Something happened last night that I have been trying to avoid since my surgery. I've been very careful to make sure it didn't, but it did anyway. Brayden saw my scars. I guess I had only thought about making sure there was no way for him to see me in the shower or while getting dressed. I never counted on him jerking down the neckline of my scooped-neck PJ's at prayer time to have a look. But then, why wouldn't he? We look at his boo-boo's all of the time. He's proud of them! Why wouldn't I be the same? It happened so fast, I could do nothing about it.
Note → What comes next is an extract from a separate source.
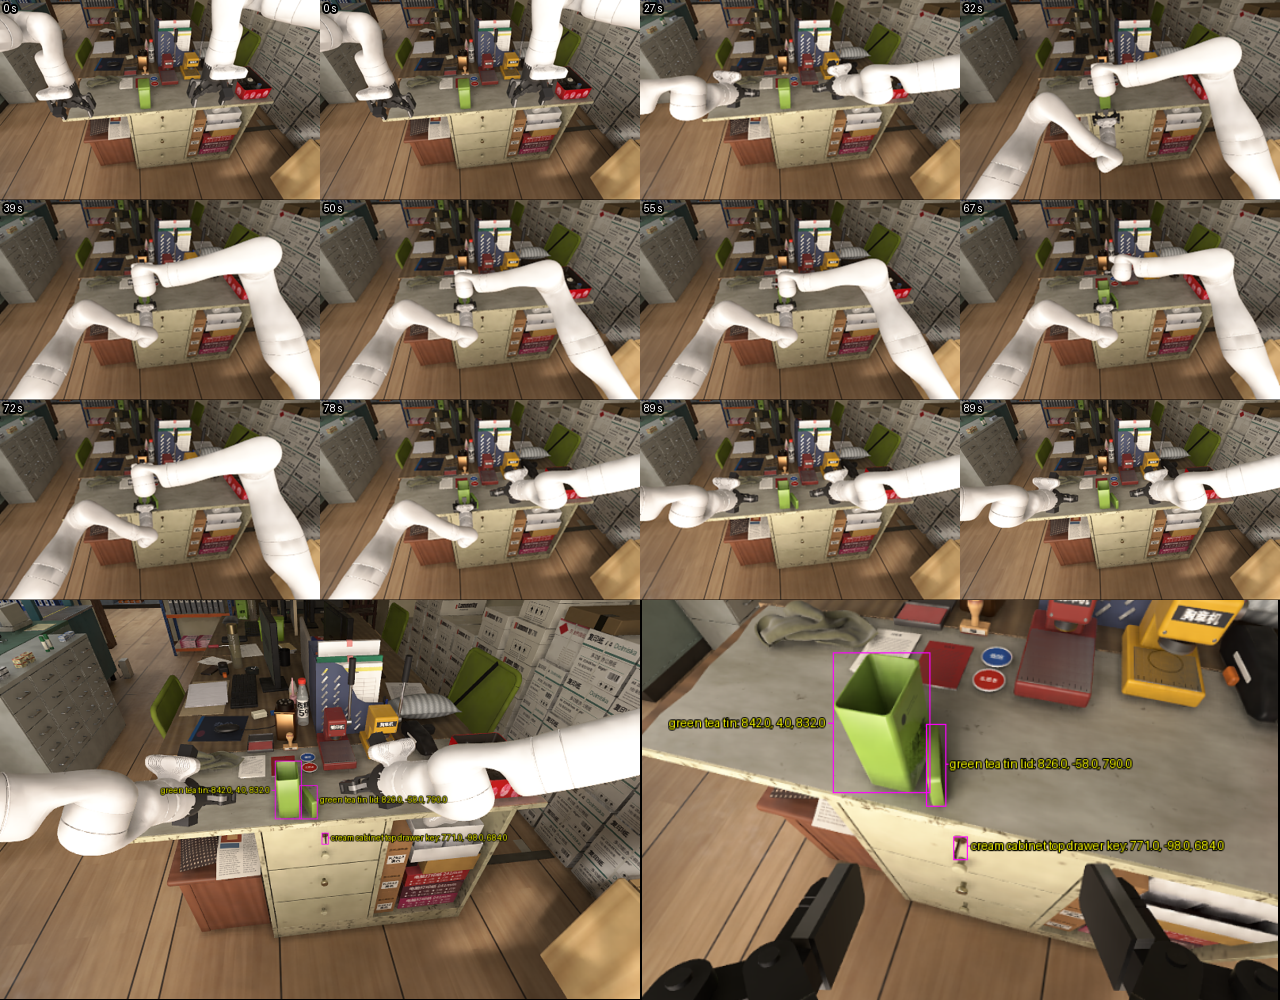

It shocked him. I was terrified, not sure how to react. I saw the fear on his face when he asked, "Why did they cut you that way?" So, I calmly explained that they had to cut me to get the cancer out. "Is it all out?" he asked. I told him we think so. "Will they fix it?" Yes my dear, they're going to fix it. Relief washed over his face. "Then why do you still have your hair?" He needed to put the pieces together. I grabbed book #2. This was the time. We read through it together for the first time and he seemed satisfied. Prayer time with kisses and it was over.

This morning he awoke just like he does everyday. Happy to be here, happy to be loved, and not worried about my cancer. Turns out the fear of telling far outweighed the trauma it caused. He's got a couple new dates on his mind, September 25 and October 3. Not exactly things to look forward to, but they are what they are. And we're going to get through this together.